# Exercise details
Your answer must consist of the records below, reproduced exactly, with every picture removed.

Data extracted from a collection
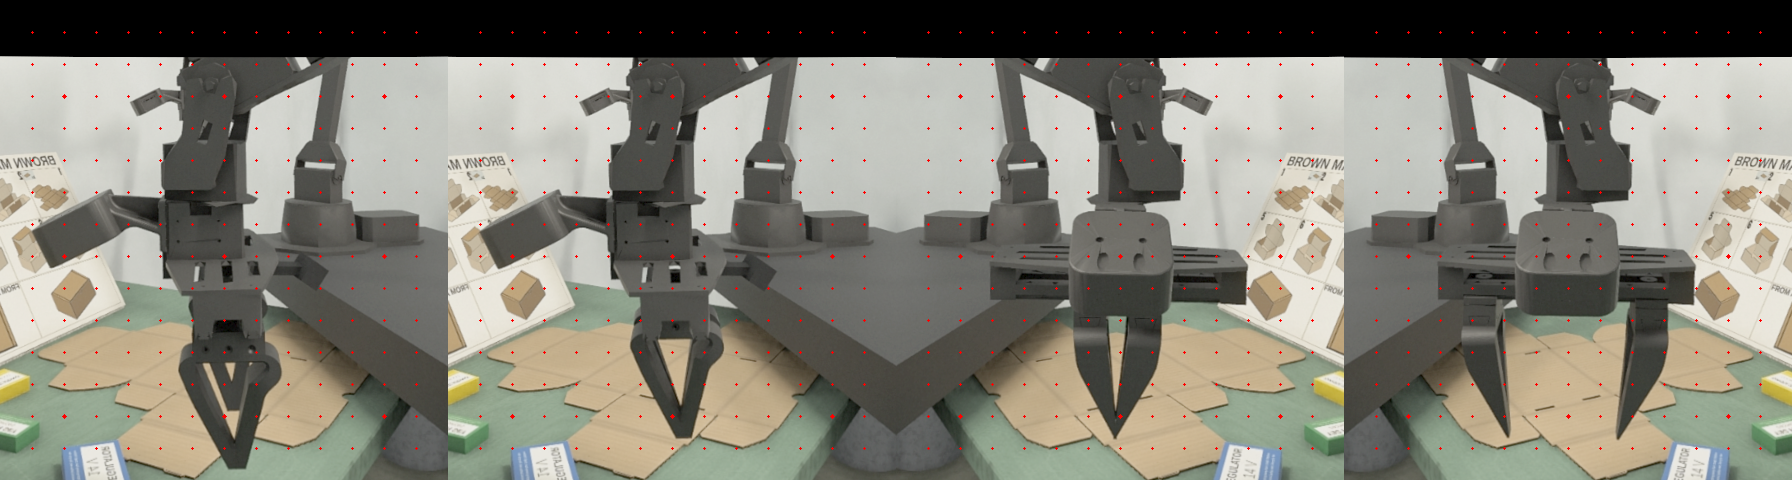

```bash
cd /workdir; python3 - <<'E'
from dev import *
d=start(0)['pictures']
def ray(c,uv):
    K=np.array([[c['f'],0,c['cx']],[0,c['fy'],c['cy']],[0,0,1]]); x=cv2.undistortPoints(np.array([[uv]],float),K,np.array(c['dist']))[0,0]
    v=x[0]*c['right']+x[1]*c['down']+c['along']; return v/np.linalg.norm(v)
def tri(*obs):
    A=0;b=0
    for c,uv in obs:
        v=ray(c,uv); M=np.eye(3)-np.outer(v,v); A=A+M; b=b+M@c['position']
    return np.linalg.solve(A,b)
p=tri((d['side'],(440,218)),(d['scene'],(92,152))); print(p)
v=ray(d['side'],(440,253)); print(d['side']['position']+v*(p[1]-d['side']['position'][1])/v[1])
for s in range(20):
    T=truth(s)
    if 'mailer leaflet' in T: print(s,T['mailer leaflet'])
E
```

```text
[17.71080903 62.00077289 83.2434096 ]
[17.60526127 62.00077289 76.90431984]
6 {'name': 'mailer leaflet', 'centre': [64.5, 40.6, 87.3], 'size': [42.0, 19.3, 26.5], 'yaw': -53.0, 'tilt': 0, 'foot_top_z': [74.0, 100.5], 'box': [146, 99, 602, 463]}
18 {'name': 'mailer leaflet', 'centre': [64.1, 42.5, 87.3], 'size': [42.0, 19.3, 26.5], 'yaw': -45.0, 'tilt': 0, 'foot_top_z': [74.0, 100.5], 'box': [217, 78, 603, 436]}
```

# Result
```bash
cd /workdir; python3 - <<'E'
from dev import *
d=start(0)['pictures']
def ray(c,uv):
    K=np.array([[c['f'],0,c['cx']],[0,c['fy'],c['cy']],[0,0,1]]); x=cv2.undistortPoints(np.array([[uv]],float),K,np.array(c['dist']))[0,0]
    v=x[0]*c['right']+x[1]*c['down']+c['along']; return v/np.linalg.norm(v)
def tri(*obs):
    A=0;b=0
    for c,uv in obs:
        v=ray(c,uv); M=np.eye(3)-np.outer(v,v); A=A+M; b=b+M@c['position']
    return np.linalg.solve(A,b)
p=tri((d['side'],(440,218)),(d['scene'],(92,152))); print(p)
v=ray(d['side'],(440,253)); print(d['side']['position']+v*(p[1]-d['side']['position'][1])/v[1])
for s in range(20):
    T=truth(s)
    if 'mailer leaflet' in T: print(s,T['mailer leaflet'])
E
```

```text
[17.71080903 62.00077289 83.2434096 ]
[17.60526127 62.00077289 76.90431984]
6 {'name': 'mailer leaflet', 'centre': [64.5, 40.6, 87.3], 'size': [42.0, 19.3, 26.5], 'yaw': -53.0, 'tilt': 0, 'foot_top_z': [74.0, 100.5], 'box': [146, 99, 602, 463]}
18 {'name': 'mailer leaflet', 'centre': [64.1, 42.5, 87.3], 'size': [42.0, 19.3, 26.5], 'yaw': -45.0, 'tilt': 0, 'foot_top_z': [74.0, 100.5], 'box': [217, 78, 603, 436]}
```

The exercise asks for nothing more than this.